Petrus Peregrinus de Maricourt

Pivoting compass needle in a 14th-century handcopy of Peter's Epistola de magnete (1269)

Petrus Peregrinus de Maricourt (Latin), Pierre Pelerin de Maricourt (French), or Peter Peregrinus of Maricourt[1] (fl. 1269), was a French mathematician, physicist, and writer who conducted experiments on magnetism and wrote the first extant treatise describing the properties of magnets. His work is particularly noted for containing the earliest detailed discussion of freely pivoting compass needles, a fundamental component of the dry compass soon to appear in medieval navigation.[2][3][4] He also wrote a treatise on the construction and use of a universal astrolabe.

Peregrinus' text on the magnet is entitled in many of the manuscripts of it Epistola Petri Peregrini de Maricourt ad Sygerum de Foucaucourt, militem, de magnete ("Letter of Peter Peregrinus of Maricourt to Sygerus of Foucaucourt, Soldier, on the Magnet") but it is more commonly known by its short title, Epistola de magnete ("Letter on the Magnet"). The letter is addressed to an otherwise unknown Picard countryman named Sygerus (Sigerus, Ysaerus) of Foucaucourt, possibly a friend and neighbor of the author; Foucaucourt borders on the home area of Peregrinus around Maricourt, in the present-day department of the Somme, near Péronne.

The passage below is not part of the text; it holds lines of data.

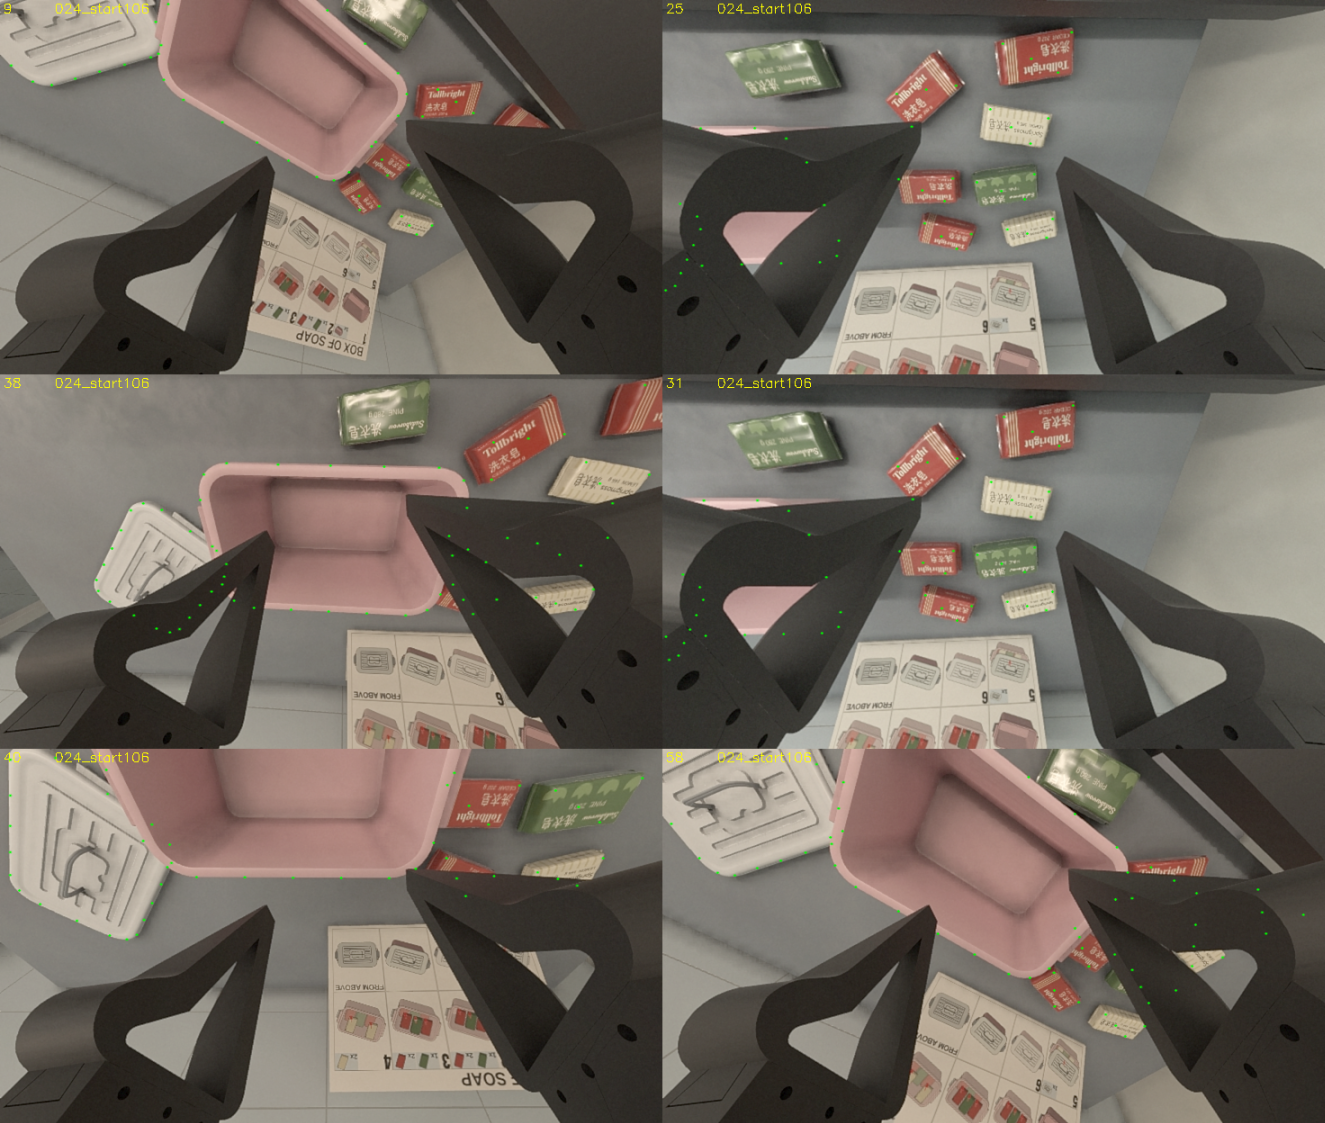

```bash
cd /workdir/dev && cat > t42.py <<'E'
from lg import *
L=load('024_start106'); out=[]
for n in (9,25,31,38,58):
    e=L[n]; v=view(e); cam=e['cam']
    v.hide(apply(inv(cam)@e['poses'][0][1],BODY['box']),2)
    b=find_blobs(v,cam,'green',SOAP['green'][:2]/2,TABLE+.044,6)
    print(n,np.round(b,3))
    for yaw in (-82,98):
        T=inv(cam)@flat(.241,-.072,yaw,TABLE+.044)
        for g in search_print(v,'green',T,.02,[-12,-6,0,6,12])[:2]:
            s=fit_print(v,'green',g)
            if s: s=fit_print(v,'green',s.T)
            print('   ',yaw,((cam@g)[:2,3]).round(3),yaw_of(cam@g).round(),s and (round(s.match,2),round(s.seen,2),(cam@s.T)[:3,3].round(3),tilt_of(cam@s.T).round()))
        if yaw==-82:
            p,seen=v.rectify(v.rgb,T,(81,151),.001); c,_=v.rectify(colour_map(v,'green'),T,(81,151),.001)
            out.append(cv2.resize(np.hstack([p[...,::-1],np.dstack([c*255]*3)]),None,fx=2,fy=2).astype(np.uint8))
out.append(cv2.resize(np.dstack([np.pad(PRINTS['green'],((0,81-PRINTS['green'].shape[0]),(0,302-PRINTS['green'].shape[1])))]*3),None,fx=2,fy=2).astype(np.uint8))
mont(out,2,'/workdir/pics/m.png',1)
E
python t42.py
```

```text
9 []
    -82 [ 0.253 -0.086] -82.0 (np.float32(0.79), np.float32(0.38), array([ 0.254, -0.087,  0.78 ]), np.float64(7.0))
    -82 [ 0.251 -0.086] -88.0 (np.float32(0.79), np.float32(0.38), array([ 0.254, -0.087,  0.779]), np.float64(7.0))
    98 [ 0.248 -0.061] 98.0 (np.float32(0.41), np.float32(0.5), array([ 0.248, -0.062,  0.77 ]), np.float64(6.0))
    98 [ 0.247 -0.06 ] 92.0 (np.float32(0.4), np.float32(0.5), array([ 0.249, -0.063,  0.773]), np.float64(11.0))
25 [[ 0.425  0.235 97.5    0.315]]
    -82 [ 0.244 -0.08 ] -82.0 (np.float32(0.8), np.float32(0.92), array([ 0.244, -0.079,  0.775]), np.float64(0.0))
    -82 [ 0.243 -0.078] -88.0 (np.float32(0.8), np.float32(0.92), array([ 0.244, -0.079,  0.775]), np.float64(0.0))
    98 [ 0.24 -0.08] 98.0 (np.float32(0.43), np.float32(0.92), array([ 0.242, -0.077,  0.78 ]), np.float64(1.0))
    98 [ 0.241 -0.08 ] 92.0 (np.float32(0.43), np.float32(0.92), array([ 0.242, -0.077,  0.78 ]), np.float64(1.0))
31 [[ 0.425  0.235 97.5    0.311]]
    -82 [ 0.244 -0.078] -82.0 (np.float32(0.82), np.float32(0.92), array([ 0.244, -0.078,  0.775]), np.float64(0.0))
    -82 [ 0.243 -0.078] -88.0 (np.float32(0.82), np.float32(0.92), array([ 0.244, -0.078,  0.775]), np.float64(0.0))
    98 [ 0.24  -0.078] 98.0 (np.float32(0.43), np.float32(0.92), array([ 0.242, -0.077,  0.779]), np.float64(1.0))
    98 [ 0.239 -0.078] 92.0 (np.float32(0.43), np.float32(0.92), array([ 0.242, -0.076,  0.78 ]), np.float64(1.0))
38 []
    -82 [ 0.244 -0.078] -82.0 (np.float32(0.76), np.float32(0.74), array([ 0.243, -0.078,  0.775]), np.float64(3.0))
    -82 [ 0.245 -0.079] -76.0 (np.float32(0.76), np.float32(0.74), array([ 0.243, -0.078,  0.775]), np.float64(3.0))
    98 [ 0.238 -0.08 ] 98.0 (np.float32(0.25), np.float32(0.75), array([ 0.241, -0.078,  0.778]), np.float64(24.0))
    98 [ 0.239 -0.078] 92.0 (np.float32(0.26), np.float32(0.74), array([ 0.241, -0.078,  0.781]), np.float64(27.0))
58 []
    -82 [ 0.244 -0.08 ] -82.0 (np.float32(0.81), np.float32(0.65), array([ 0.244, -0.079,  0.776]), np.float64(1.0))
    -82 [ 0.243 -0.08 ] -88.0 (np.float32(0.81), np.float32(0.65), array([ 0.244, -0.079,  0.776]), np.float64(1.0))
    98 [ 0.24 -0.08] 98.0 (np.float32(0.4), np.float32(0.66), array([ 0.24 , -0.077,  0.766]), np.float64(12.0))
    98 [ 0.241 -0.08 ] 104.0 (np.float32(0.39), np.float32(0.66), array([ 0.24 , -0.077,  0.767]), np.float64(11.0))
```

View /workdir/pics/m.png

In only one of the 39 surviving manuscript copies the letter also bears the closing legend Actum in castris in obsidione Luceriæ anno domini 1269º 8º die augusti ("Done in camp during the siege of Lucera, August 8, 1269"), which might indicate that Peregrinus was in the army of Charles, duke of Anjou and king of Sicily, who in 1269 laid siege to the city of Lucera. However, given that only one manuscript attests this, the evidence is weak.[5] There is no indication of why Peter received the sobriquet Peregrinus (or "pilgrim"), but it suggests that he may have been either a pilgrim at one point or a crusader; and the attack on Lucera of 1269 had been sanctioned as a crusade by the Pope. So Petrus Peregrinus may have served in that army.

"You must realize, dearest friend," Peregrinus writes, "that while the investigator in this subject must understand nature and not be ignorant of the celestial motions, he must also be very diligent in the use of his own hands, so that through the operation of this stone he may show wonderful effects."[6]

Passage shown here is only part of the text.